Why Is n = 3 Not Considered in Convolution?

[Larrytsai]

Homework Statement

δ = dirac delta
x[n] = δ[n] + 2δ[n-1] - δ[n-3]
h[n] = 2δ[n+1] + 2δ[n-1]

y[n] = x[n]*h[n]

Homework Equations

y[n] = x[n]h[n] = \sumh[k]x[n-k]

The Attempt at a Solution

I have graphed the x[-k] and h[n], the solution saids

y[n] = h[-1]*x[n+1] + h[1]*x[n-1]
= 2x[n+1] + 2x[n-1]

I do not understand why, it seems like the solution forgot about the value at n = 3 for x[n].
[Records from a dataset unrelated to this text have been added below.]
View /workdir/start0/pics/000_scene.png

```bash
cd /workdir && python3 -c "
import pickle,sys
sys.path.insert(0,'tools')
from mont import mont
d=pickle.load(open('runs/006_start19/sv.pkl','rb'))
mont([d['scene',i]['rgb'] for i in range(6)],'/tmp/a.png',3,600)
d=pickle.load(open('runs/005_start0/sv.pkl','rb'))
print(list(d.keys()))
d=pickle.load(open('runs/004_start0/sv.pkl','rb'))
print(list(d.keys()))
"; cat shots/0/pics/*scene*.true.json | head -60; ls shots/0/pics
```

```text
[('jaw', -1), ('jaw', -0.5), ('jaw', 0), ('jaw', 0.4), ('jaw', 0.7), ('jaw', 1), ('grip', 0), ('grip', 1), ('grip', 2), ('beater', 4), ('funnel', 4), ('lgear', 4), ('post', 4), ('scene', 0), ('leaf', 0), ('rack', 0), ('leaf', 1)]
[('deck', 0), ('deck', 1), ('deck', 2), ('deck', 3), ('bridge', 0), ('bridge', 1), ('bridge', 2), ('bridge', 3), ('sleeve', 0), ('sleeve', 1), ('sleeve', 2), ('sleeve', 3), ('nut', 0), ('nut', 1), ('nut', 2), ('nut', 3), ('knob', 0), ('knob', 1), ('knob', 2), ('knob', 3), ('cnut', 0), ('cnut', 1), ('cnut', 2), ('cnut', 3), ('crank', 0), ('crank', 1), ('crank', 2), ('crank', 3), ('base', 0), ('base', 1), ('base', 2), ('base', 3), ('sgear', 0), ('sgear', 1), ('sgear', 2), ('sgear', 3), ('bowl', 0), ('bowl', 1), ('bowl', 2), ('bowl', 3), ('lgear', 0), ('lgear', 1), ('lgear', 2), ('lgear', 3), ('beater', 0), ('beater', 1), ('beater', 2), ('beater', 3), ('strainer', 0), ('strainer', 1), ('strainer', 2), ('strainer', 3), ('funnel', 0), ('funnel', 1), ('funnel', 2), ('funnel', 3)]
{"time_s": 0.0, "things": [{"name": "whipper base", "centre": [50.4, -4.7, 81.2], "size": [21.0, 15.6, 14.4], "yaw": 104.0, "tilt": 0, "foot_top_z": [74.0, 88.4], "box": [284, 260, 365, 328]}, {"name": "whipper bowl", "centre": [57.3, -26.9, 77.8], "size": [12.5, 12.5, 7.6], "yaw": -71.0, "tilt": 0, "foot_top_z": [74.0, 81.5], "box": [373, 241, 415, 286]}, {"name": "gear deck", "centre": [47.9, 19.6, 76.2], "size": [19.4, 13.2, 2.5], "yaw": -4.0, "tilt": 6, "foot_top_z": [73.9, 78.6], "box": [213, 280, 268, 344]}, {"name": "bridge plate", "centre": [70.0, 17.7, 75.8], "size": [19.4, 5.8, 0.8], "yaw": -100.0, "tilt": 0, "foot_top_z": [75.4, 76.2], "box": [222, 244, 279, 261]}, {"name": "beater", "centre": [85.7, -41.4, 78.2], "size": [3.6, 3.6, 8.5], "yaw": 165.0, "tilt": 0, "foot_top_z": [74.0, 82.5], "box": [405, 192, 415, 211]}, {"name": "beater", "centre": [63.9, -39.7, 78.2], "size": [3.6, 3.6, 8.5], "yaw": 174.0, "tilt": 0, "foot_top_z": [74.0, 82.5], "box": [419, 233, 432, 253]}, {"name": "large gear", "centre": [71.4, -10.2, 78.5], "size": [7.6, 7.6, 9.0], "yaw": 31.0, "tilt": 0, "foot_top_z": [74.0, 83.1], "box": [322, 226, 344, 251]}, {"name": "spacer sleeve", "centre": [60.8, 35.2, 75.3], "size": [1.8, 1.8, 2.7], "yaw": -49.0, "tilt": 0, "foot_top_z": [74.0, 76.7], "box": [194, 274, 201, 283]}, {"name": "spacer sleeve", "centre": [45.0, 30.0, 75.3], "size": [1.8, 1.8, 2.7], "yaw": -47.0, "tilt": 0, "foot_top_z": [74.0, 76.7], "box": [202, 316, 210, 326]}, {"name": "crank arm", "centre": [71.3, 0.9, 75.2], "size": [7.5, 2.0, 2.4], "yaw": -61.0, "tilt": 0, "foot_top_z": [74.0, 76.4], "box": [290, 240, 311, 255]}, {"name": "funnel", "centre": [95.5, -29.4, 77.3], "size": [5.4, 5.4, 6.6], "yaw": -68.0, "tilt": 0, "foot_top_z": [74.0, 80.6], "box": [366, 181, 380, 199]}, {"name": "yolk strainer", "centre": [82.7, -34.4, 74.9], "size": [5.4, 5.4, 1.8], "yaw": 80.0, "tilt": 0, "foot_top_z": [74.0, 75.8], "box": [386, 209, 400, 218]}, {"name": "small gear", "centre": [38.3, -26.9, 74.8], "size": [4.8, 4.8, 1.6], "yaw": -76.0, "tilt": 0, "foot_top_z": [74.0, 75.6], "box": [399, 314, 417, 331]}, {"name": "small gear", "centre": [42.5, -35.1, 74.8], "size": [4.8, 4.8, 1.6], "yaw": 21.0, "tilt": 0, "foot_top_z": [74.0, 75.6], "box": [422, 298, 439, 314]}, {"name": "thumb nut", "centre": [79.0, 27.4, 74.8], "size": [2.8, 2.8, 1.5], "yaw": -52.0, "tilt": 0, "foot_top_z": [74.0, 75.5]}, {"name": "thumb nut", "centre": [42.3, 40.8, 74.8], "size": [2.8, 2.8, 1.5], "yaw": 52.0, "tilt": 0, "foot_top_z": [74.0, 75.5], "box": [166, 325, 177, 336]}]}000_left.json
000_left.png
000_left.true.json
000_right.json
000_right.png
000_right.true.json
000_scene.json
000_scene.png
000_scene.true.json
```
can anyone help explain to me what happened in the solution and why n = 3 is not considered in the convolution.

 

[ckutlu]

It is hard to visualize convolution problems. Did you solve it by hand?

 

[Jaynte]

y[n] is longer than what's shown in the answer but most of them are zero. that's why n=3 is not in the answer because that prduct is zero. you can solve the product of sum with -1 \leq n \leq 4 and see what you get

 

[Ecthelion]

Would you mind posting your solution? Graphing convolution problems - particular with a system consisting of delays - generally shows the solution relatively simply. Try showing the x, h, and then as they overlap. You'll see, as Jaynte pointed out, that the product at n=3 is zero, therefore negating the need to write it out.